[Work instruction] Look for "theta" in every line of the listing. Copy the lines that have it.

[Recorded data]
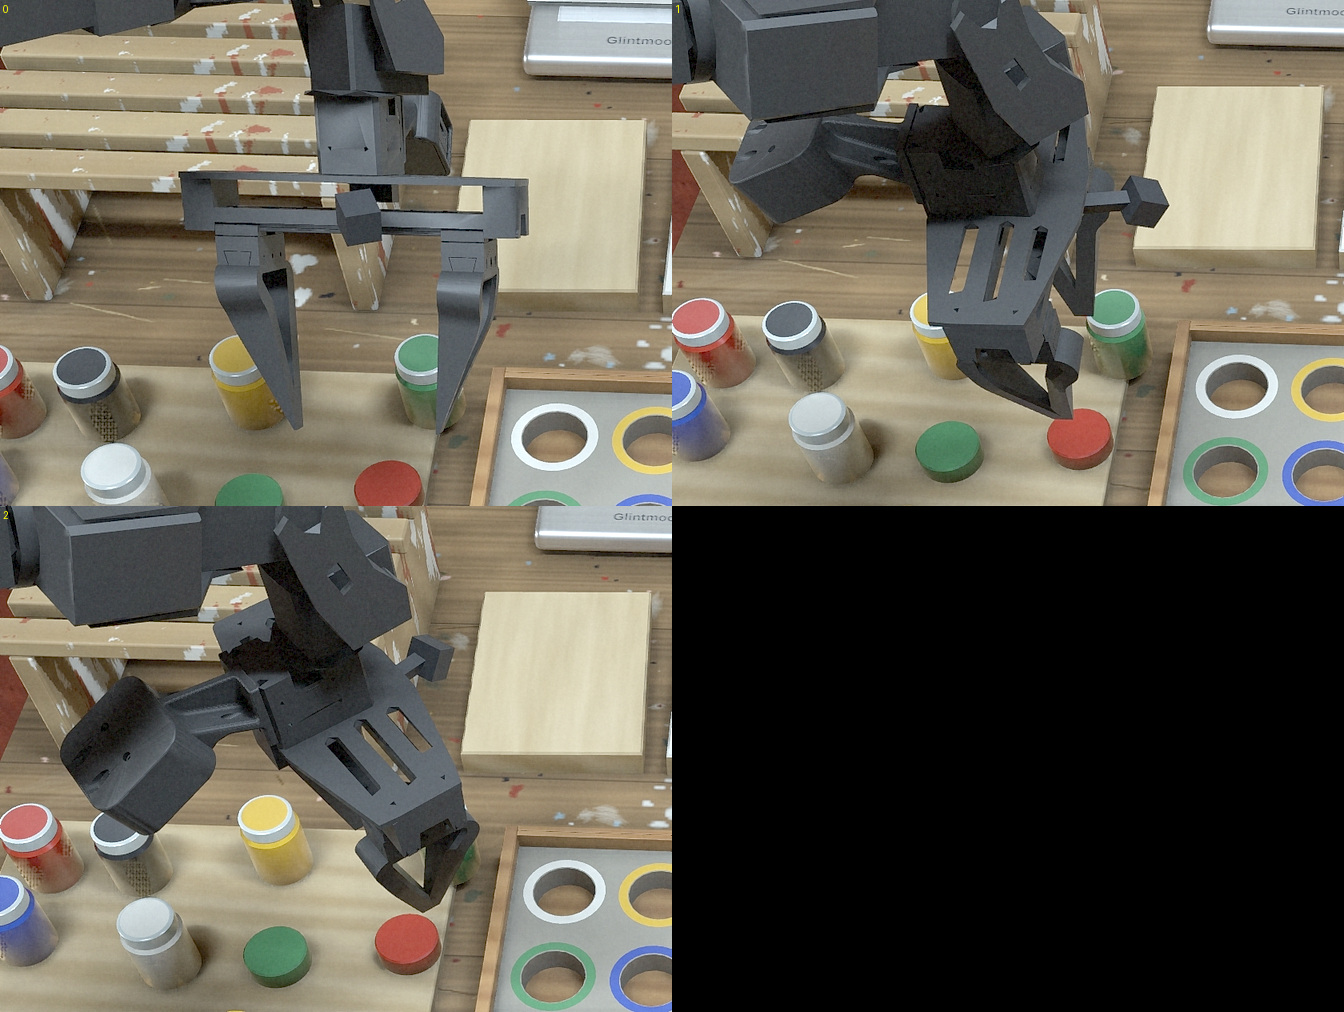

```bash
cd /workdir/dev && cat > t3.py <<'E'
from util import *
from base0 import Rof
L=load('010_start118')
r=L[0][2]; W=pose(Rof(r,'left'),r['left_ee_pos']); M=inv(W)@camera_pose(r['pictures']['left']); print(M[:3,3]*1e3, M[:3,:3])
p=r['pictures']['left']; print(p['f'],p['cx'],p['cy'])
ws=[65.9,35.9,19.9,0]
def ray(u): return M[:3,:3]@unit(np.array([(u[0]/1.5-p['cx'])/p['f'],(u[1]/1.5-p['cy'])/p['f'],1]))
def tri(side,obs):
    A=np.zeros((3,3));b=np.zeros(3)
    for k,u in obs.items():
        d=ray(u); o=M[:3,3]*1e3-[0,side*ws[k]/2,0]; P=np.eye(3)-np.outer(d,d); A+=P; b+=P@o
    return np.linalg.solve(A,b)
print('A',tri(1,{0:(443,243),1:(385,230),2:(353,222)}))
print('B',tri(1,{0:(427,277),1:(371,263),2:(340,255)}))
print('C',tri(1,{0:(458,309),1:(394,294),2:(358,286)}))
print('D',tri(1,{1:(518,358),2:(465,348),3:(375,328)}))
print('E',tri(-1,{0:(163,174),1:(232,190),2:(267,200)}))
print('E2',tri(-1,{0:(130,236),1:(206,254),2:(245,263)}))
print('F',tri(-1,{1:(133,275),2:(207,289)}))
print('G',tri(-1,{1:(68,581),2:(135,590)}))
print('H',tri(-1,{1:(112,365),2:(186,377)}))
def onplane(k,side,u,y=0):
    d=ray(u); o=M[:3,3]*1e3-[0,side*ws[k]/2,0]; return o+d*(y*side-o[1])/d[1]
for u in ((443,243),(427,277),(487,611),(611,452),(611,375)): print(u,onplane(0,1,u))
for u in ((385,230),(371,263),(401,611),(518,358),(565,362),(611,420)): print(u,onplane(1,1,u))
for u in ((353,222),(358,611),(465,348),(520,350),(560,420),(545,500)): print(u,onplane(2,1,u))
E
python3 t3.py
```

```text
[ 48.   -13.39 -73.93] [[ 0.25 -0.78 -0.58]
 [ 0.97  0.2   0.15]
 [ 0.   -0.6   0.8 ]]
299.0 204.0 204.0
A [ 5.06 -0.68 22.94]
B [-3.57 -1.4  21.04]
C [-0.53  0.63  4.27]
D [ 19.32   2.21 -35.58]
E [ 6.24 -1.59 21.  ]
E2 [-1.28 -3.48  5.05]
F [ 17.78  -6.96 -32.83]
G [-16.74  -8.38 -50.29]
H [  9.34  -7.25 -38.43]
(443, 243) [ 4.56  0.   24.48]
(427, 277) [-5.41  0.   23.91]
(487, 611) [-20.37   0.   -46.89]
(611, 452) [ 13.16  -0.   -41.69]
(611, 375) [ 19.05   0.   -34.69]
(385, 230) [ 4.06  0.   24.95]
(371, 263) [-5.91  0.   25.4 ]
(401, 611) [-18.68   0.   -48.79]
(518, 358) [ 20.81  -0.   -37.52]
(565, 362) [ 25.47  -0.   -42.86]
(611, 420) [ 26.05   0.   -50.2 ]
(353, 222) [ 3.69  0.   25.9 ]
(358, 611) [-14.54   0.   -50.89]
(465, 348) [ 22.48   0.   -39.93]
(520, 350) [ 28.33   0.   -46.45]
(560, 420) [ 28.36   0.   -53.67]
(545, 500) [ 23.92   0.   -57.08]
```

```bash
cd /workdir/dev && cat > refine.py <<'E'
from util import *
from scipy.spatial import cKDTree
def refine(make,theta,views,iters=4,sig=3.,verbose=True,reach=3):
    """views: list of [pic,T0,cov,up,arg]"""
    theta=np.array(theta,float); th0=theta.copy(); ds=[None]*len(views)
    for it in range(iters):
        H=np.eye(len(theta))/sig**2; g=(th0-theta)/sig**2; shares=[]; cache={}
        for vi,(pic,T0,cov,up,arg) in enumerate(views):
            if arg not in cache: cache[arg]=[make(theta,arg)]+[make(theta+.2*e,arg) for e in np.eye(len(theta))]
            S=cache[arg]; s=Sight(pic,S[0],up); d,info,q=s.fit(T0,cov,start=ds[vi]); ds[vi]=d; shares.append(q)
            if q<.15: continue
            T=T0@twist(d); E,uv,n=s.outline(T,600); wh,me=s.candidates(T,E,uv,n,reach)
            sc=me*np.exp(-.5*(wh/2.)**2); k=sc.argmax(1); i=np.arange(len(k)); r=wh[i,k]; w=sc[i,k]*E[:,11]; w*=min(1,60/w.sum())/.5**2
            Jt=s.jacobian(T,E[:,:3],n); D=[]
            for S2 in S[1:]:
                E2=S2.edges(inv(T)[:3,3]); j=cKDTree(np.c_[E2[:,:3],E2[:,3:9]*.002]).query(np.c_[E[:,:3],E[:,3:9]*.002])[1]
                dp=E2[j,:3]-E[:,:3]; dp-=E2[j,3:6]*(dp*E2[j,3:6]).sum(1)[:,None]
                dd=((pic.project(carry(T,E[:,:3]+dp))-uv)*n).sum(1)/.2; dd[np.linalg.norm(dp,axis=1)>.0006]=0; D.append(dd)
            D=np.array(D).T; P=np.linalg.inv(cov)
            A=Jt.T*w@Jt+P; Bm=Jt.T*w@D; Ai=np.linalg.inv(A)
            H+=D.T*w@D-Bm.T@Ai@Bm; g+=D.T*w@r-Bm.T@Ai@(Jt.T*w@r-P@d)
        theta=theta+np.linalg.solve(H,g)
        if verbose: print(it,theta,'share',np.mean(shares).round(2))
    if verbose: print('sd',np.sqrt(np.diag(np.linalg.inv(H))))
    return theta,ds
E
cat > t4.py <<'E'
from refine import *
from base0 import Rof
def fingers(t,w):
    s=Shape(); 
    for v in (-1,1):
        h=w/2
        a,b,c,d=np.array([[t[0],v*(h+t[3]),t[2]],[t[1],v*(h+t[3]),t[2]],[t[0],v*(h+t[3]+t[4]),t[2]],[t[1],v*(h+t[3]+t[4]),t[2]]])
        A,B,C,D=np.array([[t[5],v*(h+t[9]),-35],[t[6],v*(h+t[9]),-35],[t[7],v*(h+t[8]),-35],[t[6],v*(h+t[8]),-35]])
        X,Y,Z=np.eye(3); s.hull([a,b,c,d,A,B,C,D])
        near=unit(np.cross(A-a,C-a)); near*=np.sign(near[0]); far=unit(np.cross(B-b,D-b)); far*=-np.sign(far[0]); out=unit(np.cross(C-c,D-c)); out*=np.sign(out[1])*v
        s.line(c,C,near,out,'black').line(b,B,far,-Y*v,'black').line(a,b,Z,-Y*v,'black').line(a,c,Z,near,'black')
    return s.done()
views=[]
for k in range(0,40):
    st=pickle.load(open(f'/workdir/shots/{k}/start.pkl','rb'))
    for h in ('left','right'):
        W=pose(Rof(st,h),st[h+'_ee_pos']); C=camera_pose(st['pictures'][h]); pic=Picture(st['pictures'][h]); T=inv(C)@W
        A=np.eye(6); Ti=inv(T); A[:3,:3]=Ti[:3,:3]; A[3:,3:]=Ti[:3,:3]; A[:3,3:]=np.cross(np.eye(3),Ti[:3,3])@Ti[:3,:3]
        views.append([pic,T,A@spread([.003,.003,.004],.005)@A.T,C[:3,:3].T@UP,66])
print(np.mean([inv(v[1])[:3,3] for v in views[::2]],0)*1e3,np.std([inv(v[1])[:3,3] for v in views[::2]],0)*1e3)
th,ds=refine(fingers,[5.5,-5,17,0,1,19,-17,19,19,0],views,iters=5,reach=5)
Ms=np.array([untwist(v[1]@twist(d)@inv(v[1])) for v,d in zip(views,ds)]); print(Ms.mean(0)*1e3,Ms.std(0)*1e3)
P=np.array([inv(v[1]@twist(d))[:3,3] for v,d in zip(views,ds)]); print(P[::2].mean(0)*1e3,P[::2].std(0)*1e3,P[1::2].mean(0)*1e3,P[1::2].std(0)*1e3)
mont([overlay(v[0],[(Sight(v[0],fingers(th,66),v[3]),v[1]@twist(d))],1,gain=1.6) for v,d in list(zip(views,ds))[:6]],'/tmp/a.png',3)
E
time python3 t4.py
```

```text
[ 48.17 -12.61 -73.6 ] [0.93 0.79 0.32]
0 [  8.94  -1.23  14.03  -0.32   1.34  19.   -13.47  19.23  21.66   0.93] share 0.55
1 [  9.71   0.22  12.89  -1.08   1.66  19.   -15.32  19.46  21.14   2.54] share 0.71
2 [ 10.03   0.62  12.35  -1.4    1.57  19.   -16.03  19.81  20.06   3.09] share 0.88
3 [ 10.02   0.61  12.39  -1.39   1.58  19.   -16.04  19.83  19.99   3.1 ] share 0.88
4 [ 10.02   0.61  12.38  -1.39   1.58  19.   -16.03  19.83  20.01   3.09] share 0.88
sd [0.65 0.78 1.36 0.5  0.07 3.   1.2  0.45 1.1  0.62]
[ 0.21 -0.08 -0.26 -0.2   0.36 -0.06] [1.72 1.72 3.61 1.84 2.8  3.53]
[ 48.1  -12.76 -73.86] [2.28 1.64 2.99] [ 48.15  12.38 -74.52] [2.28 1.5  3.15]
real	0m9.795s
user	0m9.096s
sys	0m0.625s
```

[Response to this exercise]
def refine(make,theta,views,iters=4,sig=3.,verbose=True,reach=3):
    theta=np.array(theta,float); th0=theta.copy(); ds=[None]*len(views)
        H=np.eye(len(theta))/sig**2; g=(th0-theta)/sig**2; shares=[]; cache={}
            if arg not in cache: cache[arg]=[make(theta,arg)]+[make(theta+.2*e,arg) for e in np.eye(len(theta))]
        theta=theta+np.linalg.solve(H,g)
        if verbose: print(it,theta,'share',np.mean(shares).round(2))
    return theta,ds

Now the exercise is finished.